САКУРОВ И ЯПОНСКАЯ ВИШНЯ САКУРА - Дейс Герман Алибабаевич - Страница 37
- Предыдущая
- 37/140
- Следующая
- А я бы граммов сто пятьдесят ещё выпил, - вздохнул Варфаламеев. Он тоже хотел поговорить, но пока не получалось.
- По сто пятьдесят не получится, - сказал Жорка, - даже если Мироныч откажется.
- А зачем мне отказываться? – удивился старичок.
- Да незачем… Ладно, я и дома выпью. Наливай, Петя!
- Спасибо, Жорка! Душевный ты человек…
- Ну, товарищи! – снова поднял свой стакан Мироныч.
- Будем! – дружно возразили Семёныч с Варфаламеевым и приняли на грудь. Семёныч похрустел огурцом, посопел, а затем таинственно сообщил:
- Мироныч тут правильно говорил про Париж с этим, как его…
- Дакаром, - подсказал Мироныч.
- С ним. Но никто не знает, что на «ниве», которая победила, ехал я!
- Правда?! – так искренне изумился Мироныч, словно впервые узнал, что Петровна – жена Семёныча.
- Правда!
Жорка схватился за живот, Сакуров отвернулся, а Варфаламеев раз пять попеременного мигнул обоими глазами.
Глава 17
Природа подарила сельским жителям ещё одну возможность реализовать свои планы по скорейшему обогащению в виде сухой погоды, под эгидой каковой можно было без напряга выдернуть созревший урожай на поверхность земли, просушить его и, частью ссыпать в погреба, частью реализовать на рынке.
Все деревенские не преминули данной возможностью воспользоваться.

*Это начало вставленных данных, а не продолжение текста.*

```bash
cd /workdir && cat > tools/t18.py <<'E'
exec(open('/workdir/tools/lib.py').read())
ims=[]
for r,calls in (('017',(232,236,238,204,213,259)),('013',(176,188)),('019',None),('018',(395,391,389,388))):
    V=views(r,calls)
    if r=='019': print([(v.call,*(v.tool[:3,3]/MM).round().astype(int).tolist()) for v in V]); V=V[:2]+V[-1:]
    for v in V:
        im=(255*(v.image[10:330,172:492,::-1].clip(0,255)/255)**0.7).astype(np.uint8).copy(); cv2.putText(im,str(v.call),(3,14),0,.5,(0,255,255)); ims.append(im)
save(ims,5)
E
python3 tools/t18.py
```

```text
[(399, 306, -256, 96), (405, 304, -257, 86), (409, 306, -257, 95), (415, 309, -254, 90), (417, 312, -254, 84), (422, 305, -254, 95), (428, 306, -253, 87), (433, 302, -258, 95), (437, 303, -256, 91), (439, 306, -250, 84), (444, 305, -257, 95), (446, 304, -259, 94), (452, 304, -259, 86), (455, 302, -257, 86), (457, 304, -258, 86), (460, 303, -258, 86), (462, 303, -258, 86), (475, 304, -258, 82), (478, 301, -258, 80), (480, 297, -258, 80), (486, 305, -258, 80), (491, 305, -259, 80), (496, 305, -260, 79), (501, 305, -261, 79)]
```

На скорейшее обогащение, правда, никто не рассчитывал, но кормовой безопасностью обеспечились почти все.
Жорка Прахов и Константин Матвеевич Сакуров, в отличие от односельчан, планировали немного иначе. То есть, от представившейся возможности обогатиться они увиливать не собирались. И пусть это была смешная возможность и в принципе не такая, какая представилась в своё время Абрамовичу или Вяхиреву, тем не менее, ни Жорка, ни Константин Матвеевич упускать её не хотели.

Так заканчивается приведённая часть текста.